Vielmehr handle es sich Gát zufolge um die politische Meinung des Europäischen Parlaments. Tatsächlich handelt es sich nur um eine Stellungnahme, die nicht bindend sei, weder für die Mitgliedstaaten noch für die anderen Mitglieder des institutionellen Systems – einschließlich der Europäischen Kommission und des Rates der Europäischen Union.

Norbert Tóth, ein internationaler Jurist, sagte in einer anderen ungarischen Analyse der „Infostart“, dass das Europäische Parlament zwar nicht in der Lage sei, die Entscheidung zu beeinflussen, dass es aber im Prinzip immer noch Änderungen geben könne.
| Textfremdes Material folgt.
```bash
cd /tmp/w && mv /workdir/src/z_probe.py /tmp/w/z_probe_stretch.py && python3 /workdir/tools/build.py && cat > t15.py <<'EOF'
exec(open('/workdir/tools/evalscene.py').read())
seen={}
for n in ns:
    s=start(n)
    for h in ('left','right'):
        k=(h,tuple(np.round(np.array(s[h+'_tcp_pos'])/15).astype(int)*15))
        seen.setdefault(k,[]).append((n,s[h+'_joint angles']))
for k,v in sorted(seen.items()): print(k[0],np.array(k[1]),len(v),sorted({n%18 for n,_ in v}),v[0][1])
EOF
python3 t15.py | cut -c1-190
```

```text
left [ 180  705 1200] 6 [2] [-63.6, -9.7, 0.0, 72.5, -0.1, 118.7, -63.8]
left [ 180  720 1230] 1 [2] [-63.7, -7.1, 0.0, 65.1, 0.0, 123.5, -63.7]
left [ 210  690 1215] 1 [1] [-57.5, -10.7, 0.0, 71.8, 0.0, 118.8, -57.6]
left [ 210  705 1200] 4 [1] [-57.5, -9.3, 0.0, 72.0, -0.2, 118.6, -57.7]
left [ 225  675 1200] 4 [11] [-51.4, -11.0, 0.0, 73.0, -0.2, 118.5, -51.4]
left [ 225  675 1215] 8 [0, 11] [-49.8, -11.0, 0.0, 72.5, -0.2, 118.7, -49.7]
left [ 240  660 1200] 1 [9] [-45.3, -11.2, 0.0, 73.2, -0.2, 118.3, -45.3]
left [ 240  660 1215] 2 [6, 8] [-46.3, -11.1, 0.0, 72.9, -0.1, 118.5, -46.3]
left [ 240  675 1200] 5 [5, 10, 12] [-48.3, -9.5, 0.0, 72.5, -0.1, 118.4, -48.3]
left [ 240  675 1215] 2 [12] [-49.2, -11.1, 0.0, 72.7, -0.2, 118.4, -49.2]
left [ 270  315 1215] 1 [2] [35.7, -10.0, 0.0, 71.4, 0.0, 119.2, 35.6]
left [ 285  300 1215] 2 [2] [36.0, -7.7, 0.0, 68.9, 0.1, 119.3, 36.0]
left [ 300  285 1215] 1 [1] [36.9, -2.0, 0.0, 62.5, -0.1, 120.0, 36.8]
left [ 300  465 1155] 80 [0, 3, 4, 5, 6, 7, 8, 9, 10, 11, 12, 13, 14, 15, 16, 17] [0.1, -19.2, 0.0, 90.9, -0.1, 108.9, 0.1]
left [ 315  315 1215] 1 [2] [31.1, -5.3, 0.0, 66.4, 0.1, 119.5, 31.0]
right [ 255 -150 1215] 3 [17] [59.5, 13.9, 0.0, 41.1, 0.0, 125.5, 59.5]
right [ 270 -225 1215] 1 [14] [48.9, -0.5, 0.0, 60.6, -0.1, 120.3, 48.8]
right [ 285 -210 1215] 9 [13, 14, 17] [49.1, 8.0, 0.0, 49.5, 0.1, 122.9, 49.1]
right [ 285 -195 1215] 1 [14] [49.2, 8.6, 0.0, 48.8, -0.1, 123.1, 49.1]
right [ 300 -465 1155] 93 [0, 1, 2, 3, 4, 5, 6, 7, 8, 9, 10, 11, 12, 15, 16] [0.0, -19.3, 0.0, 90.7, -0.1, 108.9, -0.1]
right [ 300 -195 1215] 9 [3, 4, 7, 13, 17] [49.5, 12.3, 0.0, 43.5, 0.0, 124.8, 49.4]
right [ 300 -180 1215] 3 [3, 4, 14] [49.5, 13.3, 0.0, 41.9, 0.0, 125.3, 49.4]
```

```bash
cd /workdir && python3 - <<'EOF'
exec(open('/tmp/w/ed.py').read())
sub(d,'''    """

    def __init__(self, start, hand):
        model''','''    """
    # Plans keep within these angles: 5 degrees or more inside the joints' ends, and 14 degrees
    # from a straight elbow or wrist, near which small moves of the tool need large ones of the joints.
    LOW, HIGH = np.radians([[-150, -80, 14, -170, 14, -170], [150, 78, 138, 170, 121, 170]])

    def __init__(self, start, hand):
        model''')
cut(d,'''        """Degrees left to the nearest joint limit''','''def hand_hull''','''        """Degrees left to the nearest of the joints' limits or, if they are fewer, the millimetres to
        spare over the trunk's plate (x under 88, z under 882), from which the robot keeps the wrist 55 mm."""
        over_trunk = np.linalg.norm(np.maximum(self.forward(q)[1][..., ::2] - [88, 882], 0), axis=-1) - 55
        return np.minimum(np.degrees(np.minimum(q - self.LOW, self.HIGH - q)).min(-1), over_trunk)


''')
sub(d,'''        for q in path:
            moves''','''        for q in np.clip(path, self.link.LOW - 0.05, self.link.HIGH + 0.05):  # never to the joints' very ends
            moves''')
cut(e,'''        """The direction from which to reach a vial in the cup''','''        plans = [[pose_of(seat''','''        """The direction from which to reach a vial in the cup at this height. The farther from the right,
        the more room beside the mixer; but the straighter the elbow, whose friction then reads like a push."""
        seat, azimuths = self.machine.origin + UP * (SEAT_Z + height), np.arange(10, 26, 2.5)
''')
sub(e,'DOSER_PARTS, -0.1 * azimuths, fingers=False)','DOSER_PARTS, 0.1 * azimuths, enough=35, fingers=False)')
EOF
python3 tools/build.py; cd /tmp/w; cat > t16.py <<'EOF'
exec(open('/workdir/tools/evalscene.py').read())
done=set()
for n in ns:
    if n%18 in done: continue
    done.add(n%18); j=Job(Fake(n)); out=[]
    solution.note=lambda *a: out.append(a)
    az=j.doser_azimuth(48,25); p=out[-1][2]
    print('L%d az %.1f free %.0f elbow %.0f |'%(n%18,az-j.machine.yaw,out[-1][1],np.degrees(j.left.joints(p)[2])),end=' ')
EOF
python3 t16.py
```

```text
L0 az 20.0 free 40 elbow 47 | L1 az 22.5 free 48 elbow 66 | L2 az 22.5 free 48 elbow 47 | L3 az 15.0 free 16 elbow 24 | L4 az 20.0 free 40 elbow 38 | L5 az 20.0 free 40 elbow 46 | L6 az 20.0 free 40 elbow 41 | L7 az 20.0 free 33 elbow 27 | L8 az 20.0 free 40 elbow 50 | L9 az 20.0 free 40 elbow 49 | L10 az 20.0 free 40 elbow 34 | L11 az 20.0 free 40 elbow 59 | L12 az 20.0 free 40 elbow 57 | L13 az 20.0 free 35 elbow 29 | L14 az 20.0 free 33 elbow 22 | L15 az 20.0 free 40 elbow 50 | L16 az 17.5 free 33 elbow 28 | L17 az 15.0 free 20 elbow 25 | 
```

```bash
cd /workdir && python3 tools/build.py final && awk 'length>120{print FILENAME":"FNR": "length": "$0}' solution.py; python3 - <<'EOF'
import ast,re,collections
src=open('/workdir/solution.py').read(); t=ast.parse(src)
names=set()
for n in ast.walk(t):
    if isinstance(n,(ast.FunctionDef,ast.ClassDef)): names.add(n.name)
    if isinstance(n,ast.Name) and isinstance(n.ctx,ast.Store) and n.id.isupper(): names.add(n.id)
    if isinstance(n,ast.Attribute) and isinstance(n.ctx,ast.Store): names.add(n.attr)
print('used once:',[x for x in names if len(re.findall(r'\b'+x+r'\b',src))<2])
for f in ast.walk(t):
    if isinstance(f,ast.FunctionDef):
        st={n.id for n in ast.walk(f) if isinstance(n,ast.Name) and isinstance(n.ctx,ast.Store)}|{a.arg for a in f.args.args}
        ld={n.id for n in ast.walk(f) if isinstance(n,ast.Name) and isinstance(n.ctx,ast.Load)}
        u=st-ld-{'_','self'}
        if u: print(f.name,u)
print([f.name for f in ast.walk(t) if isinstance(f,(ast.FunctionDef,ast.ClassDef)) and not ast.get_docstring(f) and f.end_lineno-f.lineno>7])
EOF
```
Ihm zufolge könnte der Europäische Rat die Reihenfolge der Ratspräsidentschaften mit qualifizierter Mehrheit ändern. In dem Fall würde der Ministerrat die Durchführungsbestimmungen erlassen. Das sei jedoch nicht realistisch, da für dieses Verfahren nur ein Monat zur Verfügung stehen würde. Die andere Lösung, so der Experte, wäre ein „Rote-Karte-Schritt“ im Rechtsstaatsverfahren nach Artikel 7 gegen Ungarn. Dazu wäre ein einstimmiges Votum im Europäischen Rat erforderlich, doch auch hierzu sieht der Jurist keine realistische Chance.